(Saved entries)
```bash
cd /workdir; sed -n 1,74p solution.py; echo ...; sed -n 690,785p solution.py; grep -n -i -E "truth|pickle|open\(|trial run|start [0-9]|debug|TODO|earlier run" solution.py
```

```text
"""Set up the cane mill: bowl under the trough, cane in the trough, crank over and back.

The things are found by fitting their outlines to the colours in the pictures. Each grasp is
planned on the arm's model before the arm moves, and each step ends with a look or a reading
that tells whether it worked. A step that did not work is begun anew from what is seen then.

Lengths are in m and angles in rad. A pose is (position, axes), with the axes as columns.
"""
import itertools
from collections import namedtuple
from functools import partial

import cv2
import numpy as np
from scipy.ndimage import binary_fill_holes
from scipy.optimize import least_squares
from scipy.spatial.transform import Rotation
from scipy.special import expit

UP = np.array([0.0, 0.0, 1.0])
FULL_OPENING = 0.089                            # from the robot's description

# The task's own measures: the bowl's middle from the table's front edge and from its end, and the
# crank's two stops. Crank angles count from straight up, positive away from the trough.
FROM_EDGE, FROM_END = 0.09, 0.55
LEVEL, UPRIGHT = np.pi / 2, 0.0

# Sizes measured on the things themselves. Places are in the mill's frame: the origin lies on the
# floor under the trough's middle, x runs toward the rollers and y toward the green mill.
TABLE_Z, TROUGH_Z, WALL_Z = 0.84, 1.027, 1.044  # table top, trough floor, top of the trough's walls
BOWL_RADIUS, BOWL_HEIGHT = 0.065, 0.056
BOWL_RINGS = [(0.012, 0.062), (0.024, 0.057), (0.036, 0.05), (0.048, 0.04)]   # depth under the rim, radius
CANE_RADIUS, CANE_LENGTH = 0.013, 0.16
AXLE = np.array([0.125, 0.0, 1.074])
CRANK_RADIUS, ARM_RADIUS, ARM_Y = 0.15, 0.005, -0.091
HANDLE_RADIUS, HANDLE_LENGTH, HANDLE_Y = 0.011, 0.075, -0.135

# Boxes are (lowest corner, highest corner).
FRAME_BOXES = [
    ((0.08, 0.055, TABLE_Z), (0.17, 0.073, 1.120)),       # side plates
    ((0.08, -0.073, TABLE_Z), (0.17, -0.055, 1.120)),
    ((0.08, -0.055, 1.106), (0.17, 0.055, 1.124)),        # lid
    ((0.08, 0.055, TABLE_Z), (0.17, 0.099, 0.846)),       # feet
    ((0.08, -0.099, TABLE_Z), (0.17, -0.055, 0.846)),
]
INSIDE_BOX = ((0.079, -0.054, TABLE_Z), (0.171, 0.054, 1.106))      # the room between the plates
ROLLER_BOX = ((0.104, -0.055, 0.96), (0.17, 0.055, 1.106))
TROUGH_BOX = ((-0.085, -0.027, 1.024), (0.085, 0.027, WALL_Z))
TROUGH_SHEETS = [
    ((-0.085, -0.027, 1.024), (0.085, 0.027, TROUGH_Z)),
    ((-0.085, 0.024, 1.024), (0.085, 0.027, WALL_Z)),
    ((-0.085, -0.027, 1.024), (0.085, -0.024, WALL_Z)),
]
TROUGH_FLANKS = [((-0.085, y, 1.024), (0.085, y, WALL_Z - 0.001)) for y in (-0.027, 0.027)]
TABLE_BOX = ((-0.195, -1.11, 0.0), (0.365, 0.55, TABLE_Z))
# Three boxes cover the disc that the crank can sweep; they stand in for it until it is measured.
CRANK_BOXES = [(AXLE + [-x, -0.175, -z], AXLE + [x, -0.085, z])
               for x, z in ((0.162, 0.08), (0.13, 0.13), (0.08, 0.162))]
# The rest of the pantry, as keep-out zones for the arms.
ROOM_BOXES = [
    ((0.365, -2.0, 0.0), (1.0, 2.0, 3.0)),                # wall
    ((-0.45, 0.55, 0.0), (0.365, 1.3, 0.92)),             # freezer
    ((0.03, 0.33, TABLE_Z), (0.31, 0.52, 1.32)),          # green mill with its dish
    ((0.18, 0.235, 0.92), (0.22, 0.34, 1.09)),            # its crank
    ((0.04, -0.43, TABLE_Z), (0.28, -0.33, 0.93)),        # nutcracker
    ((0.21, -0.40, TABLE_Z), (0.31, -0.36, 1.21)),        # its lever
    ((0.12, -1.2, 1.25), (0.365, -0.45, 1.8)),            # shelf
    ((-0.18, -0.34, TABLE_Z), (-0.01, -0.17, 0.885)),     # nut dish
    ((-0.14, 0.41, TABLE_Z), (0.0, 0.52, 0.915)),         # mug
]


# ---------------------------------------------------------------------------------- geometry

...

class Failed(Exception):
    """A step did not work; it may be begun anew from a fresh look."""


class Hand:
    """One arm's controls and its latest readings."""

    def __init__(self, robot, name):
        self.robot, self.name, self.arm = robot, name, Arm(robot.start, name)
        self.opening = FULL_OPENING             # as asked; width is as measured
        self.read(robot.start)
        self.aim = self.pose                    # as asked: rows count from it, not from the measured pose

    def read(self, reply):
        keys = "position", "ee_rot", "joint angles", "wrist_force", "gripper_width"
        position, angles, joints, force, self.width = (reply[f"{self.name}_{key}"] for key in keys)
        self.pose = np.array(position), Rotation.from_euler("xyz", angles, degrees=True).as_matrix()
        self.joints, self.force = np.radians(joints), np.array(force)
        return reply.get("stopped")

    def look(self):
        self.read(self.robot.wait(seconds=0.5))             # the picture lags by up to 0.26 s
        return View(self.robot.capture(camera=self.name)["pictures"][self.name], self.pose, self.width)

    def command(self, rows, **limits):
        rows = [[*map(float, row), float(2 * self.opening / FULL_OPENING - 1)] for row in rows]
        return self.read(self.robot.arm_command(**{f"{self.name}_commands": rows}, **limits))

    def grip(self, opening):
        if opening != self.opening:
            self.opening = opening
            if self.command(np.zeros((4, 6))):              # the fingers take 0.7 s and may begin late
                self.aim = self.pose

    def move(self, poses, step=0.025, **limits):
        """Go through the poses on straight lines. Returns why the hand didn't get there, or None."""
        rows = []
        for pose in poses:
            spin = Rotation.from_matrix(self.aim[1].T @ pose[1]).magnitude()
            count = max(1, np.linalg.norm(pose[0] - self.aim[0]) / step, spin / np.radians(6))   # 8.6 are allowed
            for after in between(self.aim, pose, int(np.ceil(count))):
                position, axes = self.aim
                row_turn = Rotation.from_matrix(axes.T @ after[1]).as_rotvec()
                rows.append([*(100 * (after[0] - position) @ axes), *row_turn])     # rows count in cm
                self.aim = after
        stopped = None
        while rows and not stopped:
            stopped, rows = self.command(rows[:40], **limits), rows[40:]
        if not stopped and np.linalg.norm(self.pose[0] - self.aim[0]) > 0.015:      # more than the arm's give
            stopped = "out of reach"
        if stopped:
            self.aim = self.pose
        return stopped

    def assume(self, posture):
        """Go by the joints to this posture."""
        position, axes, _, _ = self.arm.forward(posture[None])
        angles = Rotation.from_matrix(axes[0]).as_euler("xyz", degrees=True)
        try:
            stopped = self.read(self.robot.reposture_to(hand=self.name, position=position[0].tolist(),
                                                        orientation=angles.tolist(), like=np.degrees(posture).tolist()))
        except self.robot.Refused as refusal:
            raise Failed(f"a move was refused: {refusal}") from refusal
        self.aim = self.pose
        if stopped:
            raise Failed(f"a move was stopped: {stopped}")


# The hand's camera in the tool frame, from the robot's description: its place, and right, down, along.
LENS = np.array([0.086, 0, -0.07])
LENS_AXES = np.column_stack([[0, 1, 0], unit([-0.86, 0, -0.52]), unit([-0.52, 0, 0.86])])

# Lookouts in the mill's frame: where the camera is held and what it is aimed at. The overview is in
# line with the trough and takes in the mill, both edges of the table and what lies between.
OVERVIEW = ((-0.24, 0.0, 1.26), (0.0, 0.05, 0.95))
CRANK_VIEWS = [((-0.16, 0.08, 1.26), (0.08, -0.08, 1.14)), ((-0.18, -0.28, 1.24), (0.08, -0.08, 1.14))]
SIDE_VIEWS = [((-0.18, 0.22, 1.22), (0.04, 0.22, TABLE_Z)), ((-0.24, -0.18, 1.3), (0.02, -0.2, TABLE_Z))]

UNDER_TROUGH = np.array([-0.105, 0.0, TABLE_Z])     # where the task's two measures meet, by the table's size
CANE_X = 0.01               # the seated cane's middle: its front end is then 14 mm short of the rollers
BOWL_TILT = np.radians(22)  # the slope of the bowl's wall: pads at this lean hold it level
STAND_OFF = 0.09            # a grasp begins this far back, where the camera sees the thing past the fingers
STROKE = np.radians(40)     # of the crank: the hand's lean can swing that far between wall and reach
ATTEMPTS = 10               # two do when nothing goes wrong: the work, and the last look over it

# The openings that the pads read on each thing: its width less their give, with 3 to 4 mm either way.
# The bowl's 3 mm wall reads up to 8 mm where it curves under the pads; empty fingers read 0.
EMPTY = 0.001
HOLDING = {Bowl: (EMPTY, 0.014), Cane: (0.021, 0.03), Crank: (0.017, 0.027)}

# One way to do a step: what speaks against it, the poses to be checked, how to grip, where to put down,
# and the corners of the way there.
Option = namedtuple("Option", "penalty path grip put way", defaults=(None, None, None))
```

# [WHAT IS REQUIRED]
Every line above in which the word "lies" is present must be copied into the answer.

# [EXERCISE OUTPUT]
# Sizes measured on the things themselves. Places are in the mill's frame: the origin lies on the
# line with the trough and takes in the mill, both edges of the table and what lies between.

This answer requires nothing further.